Last month I wrote about Jewish life under the Tsars, comparing it to Palestinian life under the Jews. Naturally people were outraged by the comparison. I was told in so many words that I didn’t know what I was talking about: from one side, that I had no idea how well the Palestinians lived under Israeli rule; and from the other side, that I had no idea how bad life was for the Jews in Old Russia.
I think I know a little about Jewish life in Russia. No, I never lived there, and I don’t speak Russian. But I’ve read some of our history, and what makes me unusual is that I’ve read it in the original language…the language we wrote it in when we lived there. So I think I have something to contribute to the debate.
Recently I started a blogsite where I am posting transcriptions of the essays of one S. Hurwitz, who wrote under the pen-name of A. Litvin and published a six-volume collection entitled Yiddishe Neshumos (Jewish Souls). The work is a series of vignettes written between 1905 and 1914, and intended to capture for history what was even then considered to be a vanishing way of life. (The link goes to a story about a woman who was punished by communal leaders for consorting with a Gentile.)
Last week I posted the following excerpt from an essay about the Jews of Ruzshinoy, a shtetl whose English name I do not know. Listen to how Hurwitz describes the abject poverty of the Jewish underclass:
“In ergitz is, dacht sich, der elend vun die massen nischt geween asõ grõss, die kontrasten zwischen beide seiten “brückel” asõ scharf, wie in Ruzhinoi. Vun éin seit – gvirim  (the wealthy), wâs leben in oysher  un gedulah (riches and splendor), wâs séier gvirschaft, yikhus (proud lineage), toyrah gehen über vun dor zu dor ; vun der ander seit – a temper, derschlâggener, âber nischt gâr umwissendig humon (the masses), wâs führt a leben vun sklaven, ephshar (possibly) noch äerger vun der sklaverei un leib-eigentum , in welcher es hâben gelebt die arumige pauerim bei séiere poreytzim.”
For those who are not able divine the meaning of this passage (it’s really not so hard if you know a little German), I will explain: there is no shtetl in Russia where the contrast is so great between the status of the rich and poor…where “the rich” in this case are the rich Jews! The status of the poor Jews is so downcast as to be possibly…possibly, mind you!...even worse than the lot of the local Russian peasants!

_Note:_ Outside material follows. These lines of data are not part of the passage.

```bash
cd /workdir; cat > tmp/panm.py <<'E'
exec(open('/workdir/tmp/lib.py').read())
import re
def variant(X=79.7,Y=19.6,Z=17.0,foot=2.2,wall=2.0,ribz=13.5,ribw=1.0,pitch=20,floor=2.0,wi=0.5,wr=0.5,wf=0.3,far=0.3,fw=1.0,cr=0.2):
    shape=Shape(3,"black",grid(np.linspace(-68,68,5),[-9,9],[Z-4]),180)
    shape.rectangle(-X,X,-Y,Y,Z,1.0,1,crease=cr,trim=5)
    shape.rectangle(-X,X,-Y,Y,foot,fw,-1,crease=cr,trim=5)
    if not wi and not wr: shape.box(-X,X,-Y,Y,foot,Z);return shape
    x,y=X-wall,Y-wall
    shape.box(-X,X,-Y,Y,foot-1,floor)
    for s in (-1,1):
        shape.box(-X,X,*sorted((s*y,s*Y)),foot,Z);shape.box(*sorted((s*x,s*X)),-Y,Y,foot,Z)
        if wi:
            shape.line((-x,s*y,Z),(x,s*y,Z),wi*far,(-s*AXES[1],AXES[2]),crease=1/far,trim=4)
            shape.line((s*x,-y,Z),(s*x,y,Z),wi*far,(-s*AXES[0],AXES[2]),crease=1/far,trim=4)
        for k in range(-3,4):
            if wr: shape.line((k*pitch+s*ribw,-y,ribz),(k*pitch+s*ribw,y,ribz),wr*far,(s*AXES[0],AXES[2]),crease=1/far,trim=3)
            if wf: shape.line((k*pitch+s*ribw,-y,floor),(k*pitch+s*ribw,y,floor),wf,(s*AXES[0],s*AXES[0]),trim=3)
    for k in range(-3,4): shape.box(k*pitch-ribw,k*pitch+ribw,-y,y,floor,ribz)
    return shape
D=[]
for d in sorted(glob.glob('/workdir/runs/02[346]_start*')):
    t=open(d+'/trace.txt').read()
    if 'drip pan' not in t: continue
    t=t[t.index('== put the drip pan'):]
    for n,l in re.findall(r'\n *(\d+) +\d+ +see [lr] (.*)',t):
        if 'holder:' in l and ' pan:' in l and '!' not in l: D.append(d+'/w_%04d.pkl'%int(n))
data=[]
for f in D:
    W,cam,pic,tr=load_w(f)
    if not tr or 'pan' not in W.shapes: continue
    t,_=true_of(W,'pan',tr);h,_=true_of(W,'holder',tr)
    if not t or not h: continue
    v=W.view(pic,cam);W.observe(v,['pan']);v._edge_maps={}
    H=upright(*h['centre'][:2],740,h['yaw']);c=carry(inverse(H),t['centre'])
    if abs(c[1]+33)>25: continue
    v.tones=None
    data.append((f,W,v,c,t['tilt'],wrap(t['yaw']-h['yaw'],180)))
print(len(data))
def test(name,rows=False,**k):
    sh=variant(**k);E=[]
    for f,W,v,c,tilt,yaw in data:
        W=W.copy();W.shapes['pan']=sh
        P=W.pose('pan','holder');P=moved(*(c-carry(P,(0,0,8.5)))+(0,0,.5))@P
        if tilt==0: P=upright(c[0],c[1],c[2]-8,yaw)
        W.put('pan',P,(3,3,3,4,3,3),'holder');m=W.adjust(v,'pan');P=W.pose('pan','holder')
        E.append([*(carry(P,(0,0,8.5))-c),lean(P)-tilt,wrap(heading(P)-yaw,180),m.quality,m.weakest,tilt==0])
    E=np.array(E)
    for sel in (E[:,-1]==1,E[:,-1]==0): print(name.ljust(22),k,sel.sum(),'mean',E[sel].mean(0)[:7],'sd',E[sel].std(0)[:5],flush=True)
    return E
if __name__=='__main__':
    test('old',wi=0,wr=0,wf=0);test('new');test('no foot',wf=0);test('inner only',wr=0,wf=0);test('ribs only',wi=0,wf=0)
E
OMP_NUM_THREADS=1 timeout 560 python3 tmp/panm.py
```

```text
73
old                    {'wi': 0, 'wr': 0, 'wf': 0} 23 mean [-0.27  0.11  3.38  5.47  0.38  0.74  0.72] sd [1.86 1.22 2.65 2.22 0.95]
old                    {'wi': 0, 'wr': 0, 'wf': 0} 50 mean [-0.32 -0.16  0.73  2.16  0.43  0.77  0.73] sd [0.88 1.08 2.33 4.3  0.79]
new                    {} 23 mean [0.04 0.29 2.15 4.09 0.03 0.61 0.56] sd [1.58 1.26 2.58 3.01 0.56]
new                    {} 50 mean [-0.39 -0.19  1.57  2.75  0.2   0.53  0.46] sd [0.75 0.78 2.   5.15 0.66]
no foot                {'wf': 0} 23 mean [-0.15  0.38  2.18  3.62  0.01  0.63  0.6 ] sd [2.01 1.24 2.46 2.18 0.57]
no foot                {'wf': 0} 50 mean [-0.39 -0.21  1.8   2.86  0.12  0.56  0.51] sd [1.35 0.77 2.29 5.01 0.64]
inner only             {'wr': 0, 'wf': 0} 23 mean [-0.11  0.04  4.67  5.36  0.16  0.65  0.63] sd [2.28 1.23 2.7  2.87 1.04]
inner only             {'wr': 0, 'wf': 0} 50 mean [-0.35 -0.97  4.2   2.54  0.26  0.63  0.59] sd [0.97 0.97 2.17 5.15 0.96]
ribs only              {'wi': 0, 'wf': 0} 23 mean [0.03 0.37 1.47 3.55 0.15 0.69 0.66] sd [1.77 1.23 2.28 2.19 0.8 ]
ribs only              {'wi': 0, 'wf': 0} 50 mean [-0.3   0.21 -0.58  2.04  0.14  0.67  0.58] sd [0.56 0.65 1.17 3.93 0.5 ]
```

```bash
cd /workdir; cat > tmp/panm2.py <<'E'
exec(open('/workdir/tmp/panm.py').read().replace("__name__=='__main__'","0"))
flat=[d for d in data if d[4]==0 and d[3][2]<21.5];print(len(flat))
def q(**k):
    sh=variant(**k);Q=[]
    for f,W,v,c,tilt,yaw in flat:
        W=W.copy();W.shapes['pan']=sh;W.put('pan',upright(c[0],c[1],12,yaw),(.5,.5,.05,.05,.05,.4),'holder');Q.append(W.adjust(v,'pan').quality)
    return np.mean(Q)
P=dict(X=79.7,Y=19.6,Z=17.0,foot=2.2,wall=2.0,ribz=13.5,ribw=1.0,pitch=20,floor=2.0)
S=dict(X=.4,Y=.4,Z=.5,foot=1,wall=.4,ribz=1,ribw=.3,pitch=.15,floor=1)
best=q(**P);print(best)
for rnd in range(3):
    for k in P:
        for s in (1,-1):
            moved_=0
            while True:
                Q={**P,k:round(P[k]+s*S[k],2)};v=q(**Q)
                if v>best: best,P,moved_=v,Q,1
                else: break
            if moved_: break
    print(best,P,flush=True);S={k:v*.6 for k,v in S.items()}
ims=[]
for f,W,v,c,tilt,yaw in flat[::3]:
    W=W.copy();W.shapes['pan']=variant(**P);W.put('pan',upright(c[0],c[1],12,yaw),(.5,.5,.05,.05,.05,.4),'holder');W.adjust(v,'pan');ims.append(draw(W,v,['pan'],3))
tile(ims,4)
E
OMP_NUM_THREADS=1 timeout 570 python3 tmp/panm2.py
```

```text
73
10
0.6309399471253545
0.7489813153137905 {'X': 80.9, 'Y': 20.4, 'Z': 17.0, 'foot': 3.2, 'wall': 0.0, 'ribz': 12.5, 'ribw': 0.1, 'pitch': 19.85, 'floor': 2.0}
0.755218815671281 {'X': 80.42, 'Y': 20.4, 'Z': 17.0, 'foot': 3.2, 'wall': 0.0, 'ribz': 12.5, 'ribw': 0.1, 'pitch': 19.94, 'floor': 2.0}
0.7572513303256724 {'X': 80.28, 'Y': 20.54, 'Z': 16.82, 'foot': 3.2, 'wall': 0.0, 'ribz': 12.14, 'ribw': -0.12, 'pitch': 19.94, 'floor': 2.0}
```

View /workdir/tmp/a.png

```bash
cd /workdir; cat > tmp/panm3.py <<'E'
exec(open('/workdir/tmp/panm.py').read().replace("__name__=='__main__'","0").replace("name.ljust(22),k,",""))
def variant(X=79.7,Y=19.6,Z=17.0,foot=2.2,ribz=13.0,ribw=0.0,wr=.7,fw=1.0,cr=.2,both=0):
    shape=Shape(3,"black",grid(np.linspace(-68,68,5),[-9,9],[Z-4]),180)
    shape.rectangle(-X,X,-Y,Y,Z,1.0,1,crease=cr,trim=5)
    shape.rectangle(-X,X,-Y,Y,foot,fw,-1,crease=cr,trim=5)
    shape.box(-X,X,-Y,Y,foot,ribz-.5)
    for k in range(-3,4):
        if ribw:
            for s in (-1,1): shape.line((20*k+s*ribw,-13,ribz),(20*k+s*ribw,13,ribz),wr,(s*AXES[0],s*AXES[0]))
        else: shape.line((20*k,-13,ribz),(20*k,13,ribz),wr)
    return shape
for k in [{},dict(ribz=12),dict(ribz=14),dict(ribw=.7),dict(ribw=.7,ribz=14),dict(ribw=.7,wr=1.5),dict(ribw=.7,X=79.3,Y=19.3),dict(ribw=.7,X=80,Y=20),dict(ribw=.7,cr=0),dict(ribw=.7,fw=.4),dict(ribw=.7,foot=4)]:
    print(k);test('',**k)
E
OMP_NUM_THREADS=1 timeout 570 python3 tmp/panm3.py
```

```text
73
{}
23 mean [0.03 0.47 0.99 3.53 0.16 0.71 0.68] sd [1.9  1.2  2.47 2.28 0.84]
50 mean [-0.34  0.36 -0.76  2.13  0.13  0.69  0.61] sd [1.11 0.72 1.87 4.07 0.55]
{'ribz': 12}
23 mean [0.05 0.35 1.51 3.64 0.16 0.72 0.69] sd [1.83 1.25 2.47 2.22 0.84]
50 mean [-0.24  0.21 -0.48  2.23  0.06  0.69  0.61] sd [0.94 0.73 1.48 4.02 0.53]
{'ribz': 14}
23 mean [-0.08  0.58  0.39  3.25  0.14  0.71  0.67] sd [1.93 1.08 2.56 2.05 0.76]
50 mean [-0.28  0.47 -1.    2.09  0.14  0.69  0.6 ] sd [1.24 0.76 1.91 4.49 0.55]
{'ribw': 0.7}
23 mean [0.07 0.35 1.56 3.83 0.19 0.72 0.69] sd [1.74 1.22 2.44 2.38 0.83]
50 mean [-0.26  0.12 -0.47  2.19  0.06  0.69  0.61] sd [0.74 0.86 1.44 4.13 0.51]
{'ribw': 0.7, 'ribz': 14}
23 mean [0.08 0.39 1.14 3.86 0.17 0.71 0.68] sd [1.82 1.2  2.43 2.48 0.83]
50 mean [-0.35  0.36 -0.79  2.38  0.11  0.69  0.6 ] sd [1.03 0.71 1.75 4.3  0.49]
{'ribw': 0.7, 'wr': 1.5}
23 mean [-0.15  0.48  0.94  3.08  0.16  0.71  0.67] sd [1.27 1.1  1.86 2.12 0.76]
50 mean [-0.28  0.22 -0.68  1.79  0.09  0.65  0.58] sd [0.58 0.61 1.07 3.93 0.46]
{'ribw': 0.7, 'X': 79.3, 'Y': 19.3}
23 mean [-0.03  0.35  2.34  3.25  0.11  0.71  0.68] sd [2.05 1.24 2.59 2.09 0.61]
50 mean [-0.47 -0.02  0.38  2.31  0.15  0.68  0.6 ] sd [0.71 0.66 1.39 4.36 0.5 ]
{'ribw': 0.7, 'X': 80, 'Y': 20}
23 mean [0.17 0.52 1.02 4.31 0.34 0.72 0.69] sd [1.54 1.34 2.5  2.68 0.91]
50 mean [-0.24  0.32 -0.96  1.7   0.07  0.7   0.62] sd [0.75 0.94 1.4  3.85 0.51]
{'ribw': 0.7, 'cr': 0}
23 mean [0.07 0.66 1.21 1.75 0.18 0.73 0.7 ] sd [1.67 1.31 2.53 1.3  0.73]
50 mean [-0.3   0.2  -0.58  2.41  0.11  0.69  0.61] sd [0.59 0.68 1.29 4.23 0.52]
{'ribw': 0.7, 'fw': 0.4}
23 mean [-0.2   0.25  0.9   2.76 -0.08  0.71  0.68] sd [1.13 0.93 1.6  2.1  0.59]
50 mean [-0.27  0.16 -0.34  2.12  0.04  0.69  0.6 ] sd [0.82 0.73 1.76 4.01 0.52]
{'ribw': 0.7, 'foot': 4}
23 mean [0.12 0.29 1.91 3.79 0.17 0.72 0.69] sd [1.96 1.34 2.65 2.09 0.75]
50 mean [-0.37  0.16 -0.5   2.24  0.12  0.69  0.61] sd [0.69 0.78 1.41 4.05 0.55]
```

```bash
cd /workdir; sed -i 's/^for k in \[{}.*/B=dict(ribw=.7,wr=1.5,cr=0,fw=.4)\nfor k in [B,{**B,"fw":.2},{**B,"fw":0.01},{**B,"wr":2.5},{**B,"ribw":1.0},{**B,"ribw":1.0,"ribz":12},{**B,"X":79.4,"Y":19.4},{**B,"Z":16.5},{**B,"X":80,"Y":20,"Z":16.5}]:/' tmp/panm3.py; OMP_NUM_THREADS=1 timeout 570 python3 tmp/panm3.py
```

I have always believed that no nation on earth has suffered oppression and discrimination to the extent that the Jews have. I still believe this to be true. But I also remember a time in my adulthood when I believed that during the 300 years when Negroes were slaves in America, that even then the Jews in Russia were worse off than the blacks on the plantations. I no longer believe that to be true.